The more fundamental question for the IOCs is how they will manage to get access to the oil and gas resources they need to grow. Output from mature fields will usually decline steadily, meaning oil companies run to stand still. And most of the world’s resources are controlled by countries that are, to varying degrees, sceptical about the need to offer western companies a share of the proceeds.

PFC Energy, another consultancy, calculates just 7 per cent of the world’s oil and gas reserves are freely available to IOCs, with another 16 per cent held by Russian companies, 12 per cent by national oil companies prepared to offer equity access and 65 per cent by NOCs that offer little or no equity access.

As the price of oil has risen, countries including Algeria, Russia and Venezuela have seen the opportunity to take greater control of their resources, and are no longer prepared to allow IOCs access on terms that were acceptable in the past. Prof Stern says: “The IOCs’ value proposition has always been: ‘We’ve got the capacity to handle major projects, we’ve got large financial resources and we’ve got technology.’ When you look at the countries that have resources, you have to question whether that proposition works any more.”
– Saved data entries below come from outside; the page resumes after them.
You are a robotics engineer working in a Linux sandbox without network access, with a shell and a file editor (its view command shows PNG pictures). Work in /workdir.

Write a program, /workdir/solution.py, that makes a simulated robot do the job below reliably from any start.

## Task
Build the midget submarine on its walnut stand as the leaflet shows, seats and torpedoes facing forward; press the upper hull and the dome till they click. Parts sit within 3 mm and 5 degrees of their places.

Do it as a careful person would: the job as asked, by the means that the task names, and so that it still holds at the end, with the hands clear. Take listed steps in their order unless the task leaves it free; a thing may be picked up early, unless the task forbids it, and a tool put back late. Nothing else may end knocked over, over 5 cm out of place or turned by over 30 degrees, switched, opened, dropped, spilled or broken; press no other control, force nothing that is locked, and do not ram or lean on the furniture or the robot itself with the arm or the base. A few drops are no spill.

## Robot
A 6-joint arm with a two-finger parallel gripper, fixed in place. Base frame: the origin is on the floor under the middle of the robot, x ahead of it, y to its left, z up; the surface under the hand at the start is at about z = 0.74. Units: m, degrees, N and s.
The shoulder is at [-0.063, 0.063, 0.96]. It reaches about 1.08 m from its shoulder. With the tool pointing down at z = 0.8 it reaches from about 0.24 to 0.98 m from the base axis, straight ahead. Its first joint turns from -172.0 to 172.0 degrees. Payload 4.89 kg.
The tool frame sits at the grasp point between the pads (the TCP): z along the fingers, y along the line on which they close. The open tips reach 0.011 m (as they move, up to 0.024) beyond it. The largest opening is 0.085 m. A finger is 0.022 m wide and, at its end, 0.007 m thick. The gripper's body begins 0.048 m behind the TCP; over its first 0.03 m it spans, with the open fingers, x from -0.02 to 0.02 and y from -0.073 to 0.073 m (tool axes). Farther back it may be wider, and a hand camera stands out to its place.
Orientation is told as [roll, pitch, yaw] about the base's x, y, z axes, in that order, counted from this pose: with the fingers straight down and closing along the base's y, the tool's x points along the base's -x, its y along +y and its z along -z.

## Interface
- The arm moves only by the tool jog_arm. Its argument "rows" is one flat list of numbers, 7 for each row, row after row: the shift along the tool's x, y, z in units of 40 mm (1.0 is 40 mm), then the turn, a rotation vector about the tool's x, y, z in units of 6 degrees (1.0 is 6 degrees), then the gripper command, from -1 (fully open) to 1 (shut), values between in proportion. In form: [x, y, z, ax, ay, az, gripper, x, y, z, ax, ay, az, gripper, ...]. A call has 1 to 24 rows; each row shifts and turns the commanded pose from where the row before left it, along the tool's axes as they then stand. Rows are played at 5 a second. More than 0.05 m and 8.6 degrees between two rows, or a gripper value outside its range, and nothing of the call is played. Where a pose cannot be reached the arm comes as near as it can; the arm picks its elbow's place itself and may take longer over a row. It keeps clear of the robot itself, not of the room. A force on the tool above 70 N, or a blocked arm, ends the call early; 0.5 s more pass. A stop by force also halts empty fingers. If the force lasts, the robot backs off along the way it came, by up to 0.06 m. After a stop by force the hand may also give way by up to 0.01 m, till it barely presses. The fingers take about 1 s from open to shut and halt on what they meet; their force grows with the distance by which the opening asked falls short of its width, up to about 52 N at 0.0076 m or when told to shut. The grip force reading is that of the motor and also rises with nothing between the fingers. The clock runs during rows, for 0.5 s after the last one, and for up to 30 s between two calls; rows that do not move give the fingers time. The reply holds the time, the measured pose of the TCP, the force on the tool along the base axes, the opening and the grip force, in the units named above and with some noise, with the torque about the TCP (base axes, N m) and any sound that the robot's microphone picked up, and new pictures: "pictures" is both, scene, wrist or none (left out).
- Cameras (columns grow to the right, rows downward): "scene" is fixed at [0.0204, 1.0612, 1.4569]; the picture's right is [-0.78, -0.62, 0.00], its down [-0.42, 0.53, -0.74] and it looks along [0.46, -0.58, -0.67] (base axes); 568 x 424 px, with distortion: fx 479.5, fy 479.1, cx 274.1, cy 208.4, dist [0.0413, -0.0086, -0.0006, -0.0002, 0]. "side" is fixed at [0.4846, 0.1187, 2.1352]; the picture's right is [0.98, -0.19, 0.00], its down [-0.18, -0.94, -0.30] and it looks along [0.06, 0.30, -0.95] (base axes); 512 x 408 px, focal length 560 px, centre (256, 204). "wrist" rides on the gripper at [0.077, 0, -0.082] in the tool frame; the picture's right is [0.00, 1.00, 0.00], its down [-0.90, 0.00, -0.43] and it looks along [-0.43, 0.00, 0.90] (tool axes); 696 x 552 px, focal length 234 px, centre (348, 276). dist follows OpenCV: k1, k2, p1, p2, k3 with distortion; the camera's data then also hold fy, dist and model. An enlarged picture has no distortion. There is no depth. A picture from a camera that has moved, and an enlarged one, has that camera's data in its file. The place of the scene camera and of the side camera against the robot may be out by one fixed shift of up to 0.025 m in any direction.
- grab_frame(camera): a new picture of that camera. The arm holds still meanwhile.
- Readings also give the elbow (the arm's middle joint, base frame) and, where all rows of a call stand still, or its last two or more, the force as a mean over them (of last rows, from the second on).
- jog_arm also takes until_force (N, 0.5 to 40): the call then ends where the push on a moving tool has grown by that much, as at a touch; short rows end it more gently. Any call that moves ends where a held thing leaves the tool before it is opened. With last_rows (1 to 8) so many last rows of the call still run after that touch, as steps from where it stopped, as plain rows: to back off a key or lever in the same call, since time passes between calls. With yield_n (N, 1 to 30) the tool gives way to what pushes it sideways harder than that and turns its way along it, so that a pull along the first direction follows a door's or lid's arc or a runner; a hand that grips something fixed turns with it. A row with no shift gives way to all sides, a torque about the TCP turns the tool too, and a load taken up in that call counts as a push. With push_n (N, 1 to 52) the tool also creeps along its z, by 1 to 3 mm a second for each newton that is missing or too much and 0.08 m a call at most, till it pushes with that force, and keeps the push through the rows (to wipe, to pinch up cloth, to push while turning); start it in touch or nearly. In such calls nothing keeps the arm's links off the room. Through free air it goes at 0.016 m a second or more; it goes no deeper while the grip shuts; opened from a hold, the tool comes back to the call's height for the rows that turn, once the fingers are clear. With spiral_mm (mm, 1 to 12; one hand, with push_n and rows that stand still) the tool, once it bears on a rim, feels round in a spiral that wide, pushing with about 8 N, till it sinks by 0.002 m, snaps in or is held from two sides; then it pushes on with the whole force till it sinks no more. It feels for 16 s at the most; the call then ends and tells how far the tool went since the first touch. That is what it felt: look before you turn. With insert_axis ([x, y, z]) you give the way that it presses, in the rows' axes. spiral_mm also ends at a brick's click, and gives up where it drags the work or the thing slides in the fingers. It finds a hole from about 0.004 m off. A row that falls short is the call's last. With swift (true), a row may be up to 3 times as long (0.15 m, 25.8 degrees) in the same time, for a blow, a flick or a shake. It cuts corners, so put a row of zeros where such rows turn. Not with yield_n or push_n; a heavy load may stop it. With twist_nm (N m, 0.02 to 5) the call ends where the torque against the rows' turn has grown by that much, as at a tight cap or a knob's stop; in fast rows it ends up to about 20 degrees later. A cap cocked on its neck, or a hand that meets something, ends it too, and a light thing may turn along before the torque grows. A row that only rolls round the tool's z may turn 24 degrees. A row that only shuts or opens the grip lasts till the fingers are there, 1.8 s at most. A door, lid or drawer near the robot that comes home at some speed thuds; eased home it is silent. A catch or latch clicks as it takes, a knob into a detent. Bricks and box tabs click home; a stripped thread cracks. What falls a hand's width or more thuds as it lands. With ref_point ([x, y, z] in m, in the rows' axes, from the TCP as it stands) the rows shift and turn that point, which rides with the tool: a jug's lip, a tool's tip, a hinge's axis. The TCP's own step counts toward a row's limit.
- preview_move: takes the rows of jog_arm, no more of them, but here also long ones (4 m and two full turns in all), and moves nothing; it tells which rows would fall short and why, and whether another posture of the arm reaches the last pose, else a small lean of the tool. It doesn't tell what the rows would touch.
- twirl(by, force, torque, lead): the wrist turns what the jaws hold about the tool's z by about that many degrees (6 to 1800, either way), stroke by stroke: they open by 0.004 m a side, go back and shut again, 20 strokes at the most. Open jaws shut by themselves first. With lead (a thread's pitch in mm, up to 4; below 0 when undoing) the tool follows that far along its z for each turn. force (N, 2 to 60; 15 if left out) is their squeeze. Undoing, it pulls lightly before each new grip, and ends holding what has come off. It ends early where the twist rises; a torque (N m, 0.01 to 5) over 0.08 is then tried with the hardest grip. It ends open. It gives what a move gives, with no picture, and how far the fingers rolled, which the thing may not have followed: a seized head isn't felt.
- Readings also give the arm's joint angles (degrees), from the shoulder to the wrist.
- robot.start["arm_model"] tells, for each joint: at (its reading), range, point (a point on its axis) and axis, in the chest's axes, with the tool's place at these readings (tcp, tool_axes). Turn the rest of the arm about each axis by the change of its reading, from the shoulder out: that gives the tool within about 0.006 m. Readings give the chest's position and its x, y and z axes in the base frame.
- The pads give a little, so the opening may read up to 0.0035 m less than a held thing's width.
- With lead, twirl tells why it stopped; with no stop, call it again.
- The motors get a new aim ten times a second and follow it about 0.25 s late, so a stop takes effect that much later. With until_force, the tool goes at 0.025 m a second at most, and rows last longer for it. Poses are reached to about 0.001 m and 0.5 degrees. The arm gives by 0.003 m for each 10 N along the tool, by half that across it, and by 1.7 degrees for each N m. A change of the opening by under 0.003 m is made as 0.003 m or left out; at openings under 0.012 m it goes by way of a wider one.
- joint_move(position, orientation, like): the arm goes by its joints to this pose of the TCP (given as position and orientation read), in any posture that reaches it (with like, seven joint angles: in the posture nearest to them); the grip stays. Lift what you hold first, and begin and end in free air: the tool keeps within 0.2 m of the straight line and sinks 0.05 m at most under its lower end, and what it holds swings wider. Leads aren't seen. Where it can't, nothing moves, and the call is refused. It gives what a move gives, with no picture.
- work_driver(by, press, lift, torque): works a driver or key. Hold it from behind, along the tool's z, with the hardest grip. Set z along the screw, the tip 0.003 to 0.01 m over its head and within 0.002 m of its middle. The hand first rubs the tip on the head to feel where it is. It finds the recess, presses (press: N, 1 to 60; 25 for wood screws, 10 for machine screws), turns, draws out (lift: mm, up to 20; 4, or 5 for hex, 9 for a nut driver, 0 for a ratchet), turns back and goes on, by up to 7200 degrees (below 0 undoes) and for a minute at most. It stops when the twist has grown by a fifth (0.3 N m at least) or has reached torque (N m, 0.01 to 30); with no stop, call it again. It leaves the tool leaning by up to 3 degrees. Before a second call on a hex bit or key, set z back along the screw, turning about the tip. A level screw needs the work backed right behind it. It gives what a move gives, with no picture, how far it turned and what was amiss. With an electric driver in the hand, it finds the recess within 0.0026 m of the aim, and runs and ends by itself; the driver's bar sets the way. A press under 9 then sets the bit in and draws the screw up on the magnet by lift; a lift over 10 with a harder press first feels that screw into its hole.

Technology for everything from surveying territory to processing products is available from Schlumberger and the other services companies, so IOCs no longer have any particular advantage there. Finance has rarely been a problem for countries enjoying huge cash inflows as a result of high prices.

The responses of IOCs have varied. European companies such as Eni, Total and BP have placed more stress on having good relationships in the countries where they operate, as seen for example in Eni’s willingness recently to renegotiate its contracts in Libya to allow the government more generous terms.

But for all of them, the bottom line is the same: IOCs have to show that they can offer something that NOCs and service companies cannot. That means two things: securing access to markets, and enabling the exploitation of difficult resources, such as unconventional oil and gas, or production in deep water or the Arctic that would otherwise be inaccessible.

“There are a couple of things that the IOCs can do. They are the still the principal sources of risk capital for investment in challenging projects such as deep water exploration and development. And they have the greatest ability to manage large, complex, capital-intensive projects,” says Robin West of PFC. “Being able to manage the complex integration of projects, all the way from exploration to marketing, is very valuable.”

The success of Total and StatoilHydro in being invited to join Gazprom’s Shtokman development, a difficult project involving Arctic production and liquefied natural gas exports, looks like a harbinger of the sort of deals that IOCs are likely to be able to win in the future. For that reason, it is particularly serious for IOCs when their project management skills are called into question by spiralling costs, as they were at projects such as Sakhalin 2 in Russia, operated by Royal Dutch Shell, and Kashagan in Kazakhstan, led by Eni of Italy.

The IOCs that succeed in minimising that kind of slip-up should still have a future, although it is likely to be tougher than their past. For those that fail, the outlook is bleak.